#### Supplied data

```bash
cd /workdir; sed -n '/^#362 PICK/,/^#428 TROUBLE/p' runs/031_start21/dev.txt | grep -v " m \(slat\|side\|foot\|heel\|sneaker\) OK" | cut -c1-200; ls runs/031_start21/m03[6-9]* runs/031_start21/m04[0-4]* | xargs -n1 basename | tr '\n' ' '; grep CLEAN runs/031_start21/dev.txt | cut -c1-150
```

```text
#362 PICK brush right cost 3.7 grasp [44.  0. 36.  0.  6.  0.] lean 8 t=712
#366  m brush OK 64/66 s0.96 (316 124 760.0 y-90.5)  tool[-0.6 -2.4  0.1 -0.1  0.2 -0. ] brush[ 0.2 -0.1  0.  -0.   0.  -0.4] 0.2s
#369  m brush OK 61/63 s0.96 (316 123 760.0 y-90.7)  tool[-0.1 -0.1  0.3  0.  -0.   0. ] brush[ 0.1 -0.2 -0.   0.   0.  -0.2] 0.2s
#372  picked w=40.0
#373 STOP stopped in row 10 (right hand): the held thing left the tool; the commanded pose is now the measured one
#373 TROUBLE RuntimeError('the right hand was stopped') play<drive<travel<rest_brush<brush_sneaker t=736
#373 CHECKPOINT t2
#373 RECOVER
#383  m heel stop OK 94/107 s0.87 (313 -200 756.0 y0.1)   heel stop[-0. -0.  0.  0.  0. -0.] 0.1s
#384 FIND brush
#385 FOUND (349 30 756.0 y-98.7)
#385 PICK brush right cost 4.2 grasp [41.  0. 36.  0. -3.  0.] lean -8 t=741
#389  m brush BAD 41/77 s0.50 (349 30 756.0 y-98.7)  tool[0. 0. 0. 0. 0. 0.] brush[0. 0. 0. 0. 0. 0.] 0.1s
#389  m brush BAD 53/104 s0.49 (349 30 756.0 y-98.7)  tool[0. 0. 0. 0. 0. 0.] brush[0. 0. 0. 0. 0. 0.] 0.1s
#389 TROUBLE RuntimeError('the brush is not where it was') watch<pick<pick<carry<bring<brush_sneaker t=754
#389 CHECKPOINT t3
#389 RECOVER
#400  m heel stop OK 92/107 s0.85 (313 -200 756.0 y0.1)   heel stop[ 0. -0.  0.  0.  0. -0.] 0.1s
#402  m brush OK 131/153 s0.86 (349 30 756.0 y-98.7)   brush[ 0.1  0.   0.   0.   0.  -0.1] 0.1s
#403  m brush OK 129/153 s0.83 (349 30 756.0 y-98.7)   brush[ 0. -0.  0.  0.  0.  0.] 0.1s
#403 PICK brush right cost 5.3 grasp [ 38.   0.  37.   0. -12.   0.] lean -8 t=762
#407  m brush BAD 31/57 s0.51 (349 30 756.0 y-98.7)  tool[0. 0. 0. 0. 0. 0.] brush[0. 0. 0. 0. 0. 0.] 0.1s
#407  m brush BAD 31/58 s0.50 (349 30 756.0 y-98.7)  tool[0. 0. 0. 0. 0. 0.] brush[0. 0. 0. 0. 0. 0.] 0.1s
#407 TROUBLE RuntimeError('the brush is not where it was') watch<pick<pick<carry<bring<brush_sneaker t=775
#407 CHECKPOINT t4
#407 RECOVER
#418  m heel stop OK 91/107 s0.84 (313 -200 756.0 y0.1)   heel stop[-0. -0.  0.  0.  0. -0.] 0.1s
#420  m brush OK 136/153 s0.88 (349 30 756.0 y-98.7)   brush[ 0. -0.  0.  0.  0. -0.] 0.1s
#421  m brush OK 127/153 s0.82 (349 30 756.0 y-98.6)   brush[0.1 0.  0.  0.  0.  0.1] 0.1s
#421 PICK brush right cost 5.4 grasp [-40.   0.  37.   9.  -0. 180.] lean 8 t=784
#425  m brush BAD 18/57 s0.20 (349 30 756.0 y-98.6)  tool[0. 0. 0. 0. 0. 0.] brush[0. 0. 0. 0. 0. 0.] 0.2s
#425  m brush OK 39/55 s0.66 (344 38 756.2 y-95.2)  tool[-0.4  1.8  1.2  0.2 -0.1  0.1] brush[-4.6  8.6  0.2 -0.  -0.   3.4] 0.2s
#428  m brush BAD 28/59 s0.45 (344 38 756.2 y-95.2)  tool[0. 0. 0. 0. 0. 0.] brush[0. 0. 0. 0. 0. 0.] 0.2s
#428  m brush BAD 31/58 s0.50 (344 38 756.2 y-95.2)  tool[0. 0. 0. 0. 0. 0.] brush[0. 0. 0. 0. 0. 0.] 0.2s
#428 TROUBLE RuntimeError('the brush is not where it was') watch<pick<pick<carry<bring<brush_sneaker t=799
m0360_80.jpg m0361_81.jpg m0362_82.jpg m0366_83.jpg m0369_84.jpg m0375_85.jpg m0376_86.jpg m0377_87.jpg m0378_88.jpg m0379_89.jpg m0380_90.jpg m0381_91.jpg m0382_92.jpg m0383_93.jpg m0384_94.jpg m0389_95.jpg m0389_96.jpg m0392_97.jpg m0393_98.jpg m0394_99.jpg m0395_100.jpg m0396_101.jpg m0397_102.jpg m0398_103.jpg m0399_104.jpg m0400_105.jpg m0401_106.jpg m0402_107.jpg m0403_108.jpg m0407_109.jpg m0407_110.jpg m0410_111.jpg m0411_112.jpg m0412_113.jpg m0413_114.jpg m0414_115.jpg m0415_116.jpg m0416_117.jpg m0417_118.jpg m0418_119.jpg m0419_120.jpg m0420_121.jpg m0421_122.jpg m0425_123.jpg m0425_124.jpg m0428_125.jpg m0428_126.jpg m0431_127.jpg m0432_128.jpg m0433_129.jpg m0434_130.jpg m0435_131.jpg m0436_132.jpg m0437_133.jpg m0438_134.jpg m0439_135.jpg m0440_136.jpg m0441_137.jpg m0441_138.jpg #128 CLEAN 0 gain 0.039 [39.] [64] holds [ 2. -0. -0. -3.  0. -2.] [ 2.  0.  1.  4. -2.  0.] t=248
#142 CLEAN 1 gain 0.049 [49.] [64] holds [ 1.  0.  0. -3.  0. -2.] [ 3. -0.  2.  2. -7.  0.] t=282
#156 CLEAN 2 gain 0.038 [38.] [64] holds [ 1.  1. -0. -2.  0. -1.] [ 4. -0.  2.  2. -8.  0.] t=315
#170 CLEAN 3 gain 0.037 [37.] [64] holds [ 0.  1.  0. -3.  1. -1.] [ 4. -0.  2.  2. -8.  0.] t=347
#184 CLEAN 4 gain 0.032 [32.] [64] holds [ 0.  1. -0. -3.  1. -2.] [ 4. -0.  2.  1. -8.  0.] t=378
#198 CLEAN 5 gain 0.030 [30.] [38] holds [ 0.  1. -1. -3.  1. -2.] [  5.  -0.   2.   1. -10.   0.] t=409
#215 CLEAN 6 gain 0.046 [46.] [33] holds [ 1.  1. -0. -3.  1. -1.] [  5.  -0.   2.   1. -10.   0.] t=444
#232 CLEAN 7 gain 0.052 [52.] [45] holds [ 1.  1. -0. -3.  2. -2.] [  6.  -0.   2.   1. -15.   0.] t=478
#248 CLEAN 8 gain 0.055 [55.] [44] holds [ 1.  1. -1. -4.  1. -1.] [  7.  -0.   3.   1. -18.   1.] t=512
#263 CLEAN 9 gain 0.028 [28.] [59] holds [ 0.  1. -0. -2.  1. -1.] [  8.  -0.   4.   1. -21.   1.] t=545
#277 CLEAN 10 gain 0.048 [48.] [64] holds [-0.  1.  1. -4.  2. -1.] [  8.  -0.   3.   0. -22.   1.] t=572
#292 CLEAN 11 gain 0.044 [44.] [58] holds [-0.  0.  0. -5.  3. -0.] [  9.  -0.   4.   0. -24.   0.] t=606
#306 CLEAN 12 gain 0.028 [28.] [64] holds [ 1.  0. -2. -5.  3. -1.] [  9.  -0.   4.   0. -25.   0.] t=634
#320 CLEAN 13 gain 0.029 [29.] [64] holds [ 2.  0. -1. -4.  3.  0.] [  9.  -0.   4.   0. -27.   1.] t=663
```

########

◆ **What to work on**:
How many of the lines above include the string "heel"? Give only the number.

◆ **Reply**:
4